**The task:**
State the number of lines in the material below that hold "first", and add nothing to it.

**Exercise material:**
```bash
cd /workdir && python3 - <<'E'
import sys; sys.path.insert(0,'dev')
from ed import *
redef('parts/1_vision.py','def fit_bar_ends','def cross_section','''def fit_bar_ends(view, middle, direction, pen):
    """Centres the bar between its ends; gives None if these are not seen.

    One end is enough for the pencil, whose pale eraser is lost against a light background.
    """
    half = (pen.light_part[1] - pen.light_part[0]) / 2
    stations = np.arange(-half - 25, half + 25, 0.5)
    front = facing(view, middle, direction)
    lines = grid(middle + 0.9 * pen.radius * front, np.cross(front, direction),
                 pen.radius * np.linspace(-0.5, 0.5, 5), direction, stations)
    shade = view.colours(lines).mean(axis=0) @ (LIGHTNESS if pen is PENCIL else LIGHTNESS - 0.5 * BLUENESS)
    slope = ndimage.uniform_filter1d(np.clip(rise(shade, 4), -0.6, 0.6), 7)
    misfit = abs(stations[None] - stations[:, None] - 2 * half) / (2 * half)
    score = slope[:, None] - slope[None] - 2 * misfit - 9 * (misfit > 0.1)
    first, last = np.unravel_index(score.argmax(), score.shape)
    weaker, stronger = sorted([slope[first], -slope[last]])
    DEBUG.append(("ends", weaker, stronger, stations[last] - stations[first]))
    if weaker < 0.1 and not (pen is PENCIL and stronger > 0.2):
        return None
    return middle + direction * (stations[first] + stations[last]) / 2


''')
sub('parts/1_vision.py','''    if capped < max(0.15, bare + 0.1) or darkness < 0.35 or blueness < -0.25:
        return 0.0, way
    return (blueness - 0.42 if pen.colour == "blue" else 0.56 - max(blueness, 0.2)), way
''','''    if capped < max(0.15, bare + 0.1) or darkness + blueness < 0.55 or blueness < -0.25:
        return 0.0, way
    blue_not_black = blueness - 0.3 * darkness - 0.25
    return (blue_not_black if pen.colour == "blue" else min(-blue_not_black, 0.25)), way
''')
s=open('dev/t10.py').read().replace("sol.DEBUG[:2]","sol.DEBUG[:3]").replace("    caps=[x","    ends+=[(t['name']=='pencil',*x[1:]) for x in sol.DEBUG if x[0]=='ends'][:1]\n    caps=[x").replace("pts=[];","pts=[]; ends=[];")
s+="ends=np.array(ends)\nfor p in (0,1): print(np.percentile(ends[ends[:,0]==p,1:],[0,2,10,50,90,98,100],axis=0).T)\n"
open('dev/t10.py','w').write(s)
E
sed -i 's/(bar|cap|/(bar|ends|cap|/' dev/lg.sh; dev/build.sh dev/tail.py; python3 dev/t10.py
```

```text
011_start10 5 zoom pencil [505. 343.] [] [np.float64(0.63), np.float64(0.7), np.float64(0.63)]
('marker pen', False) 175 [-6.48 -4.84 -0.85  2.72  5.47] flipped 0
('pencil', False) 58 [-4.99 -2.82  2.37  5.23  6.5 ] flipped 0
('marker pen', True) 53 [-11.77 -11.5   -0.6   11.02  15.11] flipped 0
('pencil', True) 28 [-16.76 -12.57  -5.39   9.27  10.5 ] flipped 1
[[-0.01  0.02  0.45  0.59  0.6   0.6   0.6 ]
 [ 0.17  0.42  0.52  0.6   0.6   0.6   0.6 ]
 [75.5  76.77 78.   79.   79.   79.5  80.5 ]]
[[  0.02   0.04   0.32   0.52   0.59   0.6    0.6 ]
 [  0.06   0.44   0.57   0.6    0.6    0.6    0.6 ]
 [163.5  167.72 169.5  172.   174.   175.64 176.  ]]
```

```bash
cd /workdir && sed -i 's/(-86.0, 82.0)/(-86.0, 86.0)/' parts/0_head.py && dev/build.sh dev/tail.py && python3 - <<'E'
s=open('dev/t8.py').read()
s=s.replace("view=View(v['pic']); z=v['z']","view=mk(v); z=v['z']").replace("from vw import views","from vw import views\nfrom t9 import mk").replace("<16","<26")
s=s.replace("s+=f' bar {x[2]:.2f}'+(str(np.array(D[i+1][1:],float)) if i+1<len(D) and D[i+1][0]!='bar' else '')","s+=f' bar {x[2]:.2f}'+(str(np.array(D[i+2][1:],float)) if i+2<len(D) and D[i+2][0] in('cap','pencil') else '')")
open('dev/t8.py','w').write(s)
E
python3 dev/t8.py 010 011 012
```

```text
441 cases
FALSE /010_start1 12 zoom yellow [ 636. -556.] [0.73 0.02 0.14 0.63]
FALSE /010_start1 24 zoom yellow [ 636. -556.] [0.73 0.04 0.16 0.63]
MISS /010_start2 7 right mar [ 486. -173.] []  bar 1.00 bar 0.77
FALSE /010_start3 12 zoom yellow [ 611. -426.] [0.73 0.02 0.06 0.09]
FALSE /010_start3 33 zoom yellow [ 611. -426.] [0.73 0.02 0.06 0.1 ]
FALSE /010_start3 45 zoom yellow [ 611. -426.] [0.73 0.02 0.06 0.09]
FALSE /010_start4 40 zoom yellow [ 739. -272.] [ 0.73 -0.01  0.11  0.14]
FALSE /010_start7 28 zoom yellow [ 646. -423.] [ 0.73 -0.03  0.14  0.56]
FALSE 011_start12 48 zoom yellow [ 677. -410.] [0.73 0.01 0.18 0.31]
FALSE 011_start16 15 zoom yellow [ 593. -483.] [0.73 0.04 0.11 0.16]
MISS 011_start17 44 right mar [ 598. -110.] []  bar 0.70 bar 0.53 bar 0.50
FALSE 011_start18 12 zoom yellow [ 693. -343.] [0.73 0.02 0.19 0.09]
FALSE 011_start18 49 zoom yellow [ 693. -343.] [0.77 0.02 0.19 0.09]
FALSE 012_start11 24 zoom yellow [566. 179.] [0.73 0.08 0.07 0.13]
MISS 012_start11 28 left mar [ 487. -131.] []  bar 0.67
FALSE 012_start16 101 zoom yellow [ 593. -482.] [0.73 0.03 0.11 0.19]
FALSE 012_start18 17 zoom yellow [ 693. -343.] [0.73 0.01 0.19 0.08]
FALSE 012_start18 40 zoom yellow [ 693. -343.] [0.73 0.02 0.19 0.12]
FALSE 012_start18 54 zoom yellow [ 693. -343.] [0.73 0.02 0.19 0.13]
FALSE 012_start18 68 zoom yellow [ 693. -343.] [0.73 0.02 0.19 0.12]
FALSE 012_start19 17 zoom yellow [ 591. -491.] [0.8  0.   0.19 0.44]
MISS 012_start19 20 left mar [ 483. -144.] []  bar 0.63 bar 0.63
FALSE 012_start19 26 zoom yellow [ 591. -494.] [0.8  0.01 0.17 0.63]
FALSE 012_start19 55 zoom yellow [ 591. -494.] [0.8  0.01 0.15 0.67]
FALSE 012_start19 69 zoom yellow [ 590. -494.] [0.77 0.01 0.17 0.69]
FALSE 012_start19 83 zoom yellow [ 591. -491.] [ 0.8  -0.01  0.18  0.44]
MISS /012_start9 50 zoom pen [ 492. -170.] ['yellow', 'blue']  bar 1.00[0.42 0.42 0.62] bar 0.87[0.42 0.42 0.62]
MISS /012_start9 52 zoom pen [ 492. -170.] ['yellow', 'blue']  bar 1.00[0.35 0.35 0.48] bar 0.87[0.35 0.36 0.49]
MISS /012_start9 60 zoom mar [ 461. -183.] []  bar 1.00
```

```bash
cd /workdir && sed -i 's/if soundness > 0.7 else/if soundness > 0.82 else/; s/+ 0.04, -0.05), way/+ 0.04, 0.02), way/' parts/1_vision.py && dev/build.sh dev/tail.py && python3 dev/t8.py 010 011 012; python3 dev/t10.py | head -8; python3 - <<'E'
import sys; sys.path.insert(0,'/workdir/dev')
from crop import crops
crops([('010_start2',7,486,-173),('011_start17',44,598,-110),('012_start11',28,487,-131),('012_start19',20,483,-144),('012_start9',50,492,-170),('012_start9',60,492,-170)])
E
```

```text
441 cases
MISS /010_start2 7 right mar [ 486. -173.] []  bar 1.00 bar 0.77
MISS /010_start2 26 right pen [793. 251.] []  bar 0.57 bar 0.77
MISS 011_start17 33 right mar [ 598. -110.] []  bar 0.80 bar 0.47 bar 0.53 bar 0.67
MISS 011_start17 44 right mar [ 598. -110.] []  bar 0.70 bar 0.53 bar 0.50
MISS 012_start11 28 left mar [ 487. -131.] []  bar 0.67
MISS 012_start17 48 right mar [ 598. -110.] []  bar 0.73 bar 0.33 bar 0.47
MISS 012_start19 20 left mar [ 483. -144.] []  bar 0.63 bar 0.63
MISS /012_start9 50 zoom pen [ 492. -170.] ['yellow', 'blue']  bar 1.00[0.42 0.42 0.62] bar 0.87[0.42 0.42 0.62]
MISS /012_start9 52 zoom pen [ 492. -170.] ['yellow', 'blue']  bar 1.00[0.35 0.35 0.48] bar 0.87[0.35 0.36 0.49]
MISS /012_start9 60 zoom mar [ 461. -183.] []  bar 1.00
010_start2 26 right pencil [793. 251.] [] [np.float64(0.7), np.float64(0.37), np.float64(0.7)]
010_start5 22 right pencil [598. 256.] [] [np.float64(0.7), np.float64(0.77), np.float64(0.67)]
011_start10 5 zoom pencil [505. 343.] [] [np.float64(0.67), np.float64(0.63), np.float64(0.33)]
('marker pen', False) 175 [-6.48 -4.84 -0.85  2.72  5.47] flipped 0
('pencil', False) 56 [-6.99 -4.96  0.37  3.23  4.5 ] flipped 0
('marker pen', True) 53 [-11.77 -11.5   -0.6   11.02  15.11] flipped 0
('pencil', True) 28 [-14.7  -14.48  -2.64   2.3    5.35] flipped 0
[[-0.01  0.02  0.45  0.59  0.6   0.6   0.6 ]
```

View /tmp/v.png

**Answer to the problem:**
4